I am sorry for thy much misgovernment.

CLAUDIO

O Hero! What a Hero hadst thou been

If half thy outward graces had been placed

About thy thoughts and counsels of thy heart!

But fare thee well, most foul, most fair, farewell

Thou pure impiety and impious purity.

For thee I’ll lock up all the gates of love,

And on my eyelids shall conjecture hang

To turn all beauty into thoughts of harm,

And never shall it more be gracious.

LEONATO

Hath no man’s dagger here a point for me?

Hero falls to the ground

BEATRICE

Why, how now, cousin, wherefore sink you down?

DON JOHN

Come. Let us go. These things come thus to light

Smother her spirits up.

Exeunt Don Pedro, Don John, and Claudio

BENEDICK

How doth the lady?

BEATRICE Dead, I think. Help, uncle.

Hero, why Hero! Uncle, Signor Benedick, Friar—

LEONATO

O fate, take not away thy heavy hand.

Death is the fairest cover for her shame

That may be wished for.

BEATRICE How now, cousin Hero?

FRIAR (to Hero) Have comfort, lady.

LEONATO (to Hero) Dost thou look up?

FRIAR Yea, wherefore should she not?

LEONATO

Wherefore? Why, doth not every earthly thing

Cry shame upon her? Could she here deny

The story that is printed in her blood?

Do not live, Hero, do not ope thine eyes,

For did I think thou wouldst not quickly die,

Thought I thy spirits were stronger than thy shames,

Myself would on the rearward of reproaches

Strike at thy life. Grieved I I had but one?

Chid I for that at frugal nature’s frame?

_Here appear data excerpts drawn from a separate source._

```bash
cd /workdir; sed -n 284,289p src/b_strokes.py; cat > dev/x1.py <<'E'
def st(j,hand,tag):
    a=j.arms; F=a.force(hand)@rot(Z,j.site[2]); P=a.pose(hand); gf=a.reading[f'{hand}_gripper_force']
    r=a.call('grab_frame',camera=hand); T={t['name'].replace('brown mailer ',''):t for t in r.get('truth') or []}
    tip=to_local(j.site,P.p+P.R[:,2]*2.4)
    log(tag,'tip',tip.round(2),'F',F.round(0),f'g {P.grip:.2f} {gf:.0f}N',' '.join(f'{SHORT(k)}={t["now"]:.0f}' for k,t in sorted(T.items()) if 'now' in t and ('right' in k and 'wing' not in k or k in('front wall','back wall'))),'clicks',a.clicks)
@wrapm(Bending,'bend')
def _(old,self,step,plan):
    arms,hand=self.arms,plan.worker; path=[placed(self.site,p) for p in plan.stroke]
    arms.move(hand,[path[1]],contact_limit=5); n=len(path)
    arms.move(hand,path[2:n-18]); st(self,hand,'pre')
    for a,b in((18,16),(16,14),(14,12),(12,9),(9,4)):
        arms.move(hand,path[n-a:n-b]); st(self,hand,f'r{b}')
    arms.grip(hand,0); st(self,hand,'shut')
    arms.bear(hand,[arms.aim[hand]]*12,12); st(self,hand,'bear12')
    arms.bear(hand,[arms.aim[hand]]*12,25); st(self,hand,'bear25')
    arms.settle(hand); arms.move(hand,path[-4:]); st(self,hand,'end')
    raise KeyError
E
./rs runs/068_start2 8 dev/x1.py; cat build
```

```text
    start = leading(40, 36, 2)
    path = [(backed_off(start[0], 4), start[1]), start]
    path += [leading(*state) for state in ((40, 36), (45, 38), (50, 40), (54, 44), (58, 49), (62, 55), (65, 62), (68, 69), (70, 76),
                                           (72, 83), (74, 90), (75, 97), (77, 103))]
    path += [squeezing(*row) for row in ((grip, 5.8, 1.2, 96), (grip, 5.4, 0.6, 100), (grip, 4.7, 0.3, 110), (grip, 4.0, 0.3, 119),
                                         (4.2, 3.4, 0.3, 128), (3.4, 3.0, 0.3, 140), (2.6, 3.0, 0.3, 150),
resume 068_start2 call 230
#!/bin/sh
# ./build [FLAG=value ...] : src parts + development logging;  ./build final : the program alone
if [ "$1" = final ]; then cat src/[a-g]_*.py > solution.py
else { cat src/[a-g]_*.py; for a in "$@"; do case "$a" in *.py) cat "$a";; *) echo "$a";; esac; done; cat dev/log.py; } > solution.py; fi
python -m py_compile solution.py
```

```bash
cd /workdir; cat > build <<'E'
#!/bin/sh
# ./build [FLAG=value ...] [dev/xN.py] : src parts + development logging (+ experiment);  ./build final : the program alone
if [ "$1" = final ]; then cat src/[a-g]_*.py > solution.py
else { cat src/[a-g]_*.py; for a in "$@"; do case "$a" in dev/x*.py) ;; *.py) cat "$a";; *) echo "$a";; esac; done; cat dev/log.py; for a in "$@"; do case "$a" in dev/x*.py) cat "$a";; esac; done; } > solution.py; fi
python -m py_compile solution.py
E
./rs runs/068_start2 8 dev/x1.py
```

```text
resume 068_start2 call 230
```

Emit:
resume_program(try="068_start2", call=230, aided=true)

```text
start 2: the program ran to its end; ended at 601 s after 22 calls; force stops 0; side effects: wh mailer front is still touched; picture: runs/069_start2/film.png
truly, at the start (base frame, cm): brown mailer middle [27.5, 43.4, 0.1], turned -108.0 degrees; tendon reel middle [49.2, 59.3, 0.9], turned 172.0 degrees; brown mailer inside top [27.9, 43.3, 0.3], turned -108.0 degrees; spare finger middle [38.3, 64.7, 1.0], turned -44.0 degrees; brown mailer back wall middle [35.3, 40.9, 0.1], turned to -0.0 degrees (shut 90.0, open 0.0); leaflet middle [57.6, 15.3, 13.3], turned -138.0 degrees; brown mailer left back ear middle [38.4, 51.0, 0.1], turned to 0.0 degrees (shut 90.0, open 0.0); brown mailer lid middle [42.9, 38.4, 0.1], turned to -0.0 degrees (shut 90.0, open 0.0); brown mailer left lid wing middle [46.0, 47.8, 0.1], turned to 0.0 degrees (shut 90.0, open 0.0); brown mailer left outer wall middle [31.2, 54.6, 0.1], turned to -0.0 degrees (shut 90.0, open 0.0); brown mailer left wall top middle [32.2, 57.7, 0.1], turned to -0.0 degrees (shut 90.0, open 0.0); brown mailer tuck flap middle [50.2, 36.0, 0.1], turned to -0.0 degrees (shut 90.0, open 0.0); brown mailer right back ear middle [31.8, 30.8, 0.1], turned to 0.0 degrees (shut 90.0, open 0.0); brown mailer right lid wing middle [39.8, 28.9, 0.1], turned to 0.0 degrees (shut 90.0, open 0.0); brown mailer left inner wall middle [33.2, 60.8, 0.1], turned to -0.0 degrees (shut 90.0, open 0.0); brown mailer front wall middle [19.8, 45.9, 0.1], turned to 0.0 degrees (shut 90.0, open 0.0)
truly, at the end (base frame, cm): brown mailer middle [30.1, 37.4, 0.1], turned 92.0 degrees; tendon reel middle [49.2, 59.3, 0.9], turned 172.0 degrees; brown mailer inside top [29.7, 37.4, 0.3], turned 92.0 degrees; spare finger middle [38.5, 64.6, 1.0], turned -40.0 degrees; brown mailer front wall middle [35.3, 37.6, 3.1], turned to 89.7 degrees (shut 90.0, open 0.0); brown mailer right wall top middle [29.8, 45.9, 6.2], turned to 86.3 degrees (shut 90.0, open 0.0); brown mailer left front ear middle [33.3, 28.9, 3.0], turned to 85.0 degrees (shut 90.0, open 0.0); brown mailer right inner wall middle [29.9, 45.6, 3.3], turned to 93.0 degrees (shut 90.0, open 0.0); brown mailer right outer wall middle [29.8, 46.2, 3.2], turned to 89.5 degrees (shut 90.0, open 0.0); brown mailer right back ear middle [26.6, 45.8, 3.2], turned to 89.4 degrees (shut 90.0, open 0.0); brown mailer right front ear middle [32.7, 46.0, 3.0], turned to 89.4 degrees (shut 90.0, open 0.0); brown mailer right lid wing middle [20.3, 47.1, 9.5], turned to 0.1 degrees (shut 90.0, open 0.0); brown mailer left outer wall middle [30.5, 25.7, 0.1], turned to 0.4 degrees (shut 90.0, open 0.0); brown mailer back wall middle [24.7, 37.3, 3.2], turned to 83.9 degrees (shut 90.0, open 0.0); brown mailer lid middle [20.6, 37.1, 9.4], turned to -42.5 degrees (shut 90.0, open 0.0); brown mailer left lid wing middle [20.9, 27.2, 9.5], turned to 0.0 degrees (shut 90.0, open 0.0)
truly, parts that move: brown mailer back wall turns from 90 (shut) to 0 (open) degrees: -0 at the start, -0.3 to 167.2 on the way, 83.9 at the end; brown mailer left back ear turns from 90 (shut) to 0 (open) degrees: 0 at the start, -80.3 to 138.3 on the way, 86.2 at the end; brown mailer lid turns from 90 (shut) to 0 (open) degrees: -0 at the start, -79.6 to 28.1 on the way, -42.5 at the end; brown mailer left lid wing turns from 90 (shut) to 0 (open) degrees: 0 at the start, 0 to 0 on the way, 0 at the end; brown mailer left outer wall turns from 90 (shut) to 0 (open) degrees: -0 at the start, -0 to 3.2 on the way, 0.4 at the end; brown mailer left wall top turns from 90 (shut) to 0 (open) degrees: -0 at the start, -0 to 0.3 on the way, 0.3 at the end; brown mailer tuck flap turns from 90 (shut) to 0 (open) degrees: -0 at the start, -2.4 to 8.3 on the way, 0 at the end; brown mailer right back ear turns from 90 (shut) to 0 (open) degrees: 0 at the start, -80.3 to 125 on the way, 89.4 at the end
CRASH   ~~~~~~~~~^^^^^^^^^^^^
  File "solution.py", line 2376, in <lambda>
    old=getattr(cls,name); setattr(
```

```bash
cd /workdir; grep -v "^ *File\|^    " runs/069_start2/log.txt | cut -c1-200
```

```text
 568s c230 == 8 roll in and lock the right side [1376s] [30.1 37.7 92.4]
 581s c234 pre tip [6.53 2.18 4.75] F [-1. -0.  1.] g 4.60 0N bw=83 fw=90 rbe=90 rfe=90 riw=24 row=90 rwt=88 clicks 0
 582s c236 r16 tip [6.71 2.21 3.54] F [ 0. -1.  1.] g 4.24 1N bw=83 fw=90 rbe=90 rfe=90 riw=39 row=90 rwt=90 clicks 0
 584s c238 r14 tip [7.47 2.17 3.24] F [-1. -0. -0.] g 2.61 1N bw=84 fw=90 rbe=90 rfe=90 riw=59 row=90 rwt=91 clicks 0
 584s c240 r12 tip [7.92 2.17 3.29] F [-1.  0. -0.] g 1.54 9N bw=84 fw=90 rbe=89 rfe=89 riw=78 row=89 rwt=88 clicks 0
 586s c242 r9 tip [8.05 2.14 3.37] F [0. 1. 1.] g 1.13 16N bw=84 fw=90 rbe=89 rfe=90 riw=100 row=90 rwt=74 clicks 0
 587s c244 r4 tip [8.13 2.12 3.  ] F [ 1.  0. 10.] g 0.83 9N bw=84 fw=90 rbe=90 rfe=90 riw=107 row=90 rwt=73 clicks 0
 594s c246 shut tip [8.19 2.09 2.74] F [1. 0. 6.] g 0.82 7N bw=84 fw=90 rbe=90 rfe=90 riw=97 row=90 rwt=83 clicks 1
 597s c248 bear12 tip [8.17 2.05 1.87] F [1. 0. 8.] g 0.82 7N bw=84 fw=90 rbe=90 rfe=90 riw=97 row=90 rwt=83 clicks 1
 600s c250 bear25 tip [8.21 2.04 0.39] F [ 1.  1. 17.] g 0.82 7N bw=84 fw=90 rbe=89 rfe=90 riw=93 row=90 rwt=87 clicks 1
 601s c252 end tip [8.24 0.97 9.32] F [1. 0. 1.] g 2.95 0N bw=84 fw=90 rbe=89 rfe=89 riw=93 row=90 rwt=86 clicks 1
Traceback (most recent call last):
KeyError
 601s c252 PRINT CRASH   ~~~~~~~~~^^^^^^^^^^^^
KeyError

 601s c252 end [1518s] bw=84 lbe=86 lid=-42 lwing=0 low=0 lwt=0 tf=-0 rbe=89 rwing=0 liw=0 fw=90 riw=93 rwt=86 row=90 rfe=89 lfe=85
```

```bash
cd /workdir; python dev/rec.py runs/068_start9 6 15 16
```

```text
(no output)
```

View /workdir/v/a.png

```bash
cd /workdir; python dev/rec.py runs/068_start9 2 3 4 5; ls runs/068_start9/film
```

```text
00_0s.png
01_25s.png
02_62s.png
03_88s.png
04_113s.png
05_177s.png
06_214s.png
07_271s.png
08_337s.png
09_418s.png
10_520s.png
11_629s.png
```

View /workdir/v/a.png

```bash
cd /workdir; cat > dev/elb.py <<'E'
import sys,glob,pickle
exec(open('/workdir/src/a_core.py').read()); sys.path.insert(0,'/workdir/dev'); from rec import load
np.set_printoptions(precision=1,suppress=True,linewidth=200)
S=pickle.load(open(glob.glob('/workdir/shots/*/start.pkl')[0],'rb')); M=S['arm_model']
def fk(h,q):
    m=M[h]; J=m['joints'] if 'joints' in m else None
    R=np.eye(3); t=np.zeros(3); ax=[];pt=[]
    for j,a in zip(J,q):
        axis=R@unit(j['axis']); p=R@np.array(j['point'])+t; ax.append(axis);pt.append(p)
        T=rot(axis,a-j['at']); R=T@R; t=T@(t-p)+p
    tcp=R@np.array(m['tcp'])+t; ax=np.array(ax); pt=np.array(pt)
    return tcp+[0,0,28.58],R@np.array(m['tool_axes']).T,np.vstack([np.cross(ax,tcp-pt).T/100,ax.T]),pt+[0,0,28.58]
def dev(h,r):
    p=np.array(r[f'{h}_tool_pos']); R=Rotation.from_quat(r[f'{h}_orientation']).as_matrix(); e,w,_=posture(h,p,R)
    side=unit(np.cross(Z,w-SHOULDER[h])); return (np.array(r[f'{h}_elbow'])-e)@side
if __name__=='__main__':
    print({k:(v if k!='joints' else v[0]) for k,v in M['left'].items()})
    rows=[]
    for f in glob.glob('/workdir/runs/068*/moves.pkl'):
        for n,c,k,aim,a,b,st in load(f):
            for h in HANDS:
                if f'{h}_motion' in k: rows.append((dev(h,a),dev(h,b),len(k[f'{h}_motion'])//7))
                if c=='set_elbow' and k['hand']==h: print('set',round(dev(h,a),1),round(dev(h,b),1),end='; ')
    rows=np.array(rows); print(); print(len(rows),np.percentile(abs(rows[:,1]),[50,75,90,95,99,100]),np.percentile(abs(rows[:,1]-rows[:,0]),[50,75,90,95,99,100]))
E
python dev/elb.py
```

O one too much by thee! Why had I one?

Why ever wast thou lovely in my eyes?

Why had I not with charitable hand

Took up a beggar’s issue at my gates,

Who smirched thus and mired with infamy,

I might have said ‘No part of it is mine,

This shame derives itself from unknown loins.’

But mine, and mine I loved, and mine I praised,

And mine that I was proud on, mine so much

That I myself was to myself not mine,

Valuing of her—why she, O she is fallen

Into a pit of ink, that the wide sea

Hath drops too few to wash her clean again,

And salt too little which may season give

To her foul tainted flesh.

BENEDICK Sir, sir, be patient.

For my part, I am so attired in wonder

I know not what to say.

BEATRICE

O, on my soul, my cousin is belied.

BENEDICK

Lady, were you her bedfellow last night?

BEATRICE

No, truly not, although until last night

I have this twelvemonth been her bedfellow.

LEONATO

Confirmed, confirmed. O, that is stronger made

Which was before barred up with ribs of iron.

Would the two princes lie? And Claudio lie,

Who loved her so that, speaking of her foulness,

Washed it with tears? Hence from her, let her die.

FRIAR Hear me a little,

For I have only been silent so long

And given way unto this course of fortune

By noting of the lady. I have marked

A thousand blushing apparitions

To start into her face, a thousand innocent shames

In angel whiteness beat away those blushes,

And in her eye there hath appeared a fire

To burn the errors that these princes hold

Against her maiden truth. Call me a fool,

Trust not my reading nor my observations,

Which with experimental seal doth warrant

The tenor of my book. Trust not my age,

My reverence, calling, nor divinity,

If this sweet lady lie not guiltless here

Under some biting error.

LEONATO Friar, it cannot be.

Thou seest that all the grace that she hath left

Is that she will not add to her damnation

A sin of perjury. She not denies it.

Why seek’st thou then to cover with excuse

That which appears in proper nakedness?

FRIAR (to Hero)

Lady, what man is he you are accused of?

HERO

They know that do accuse me. I know none.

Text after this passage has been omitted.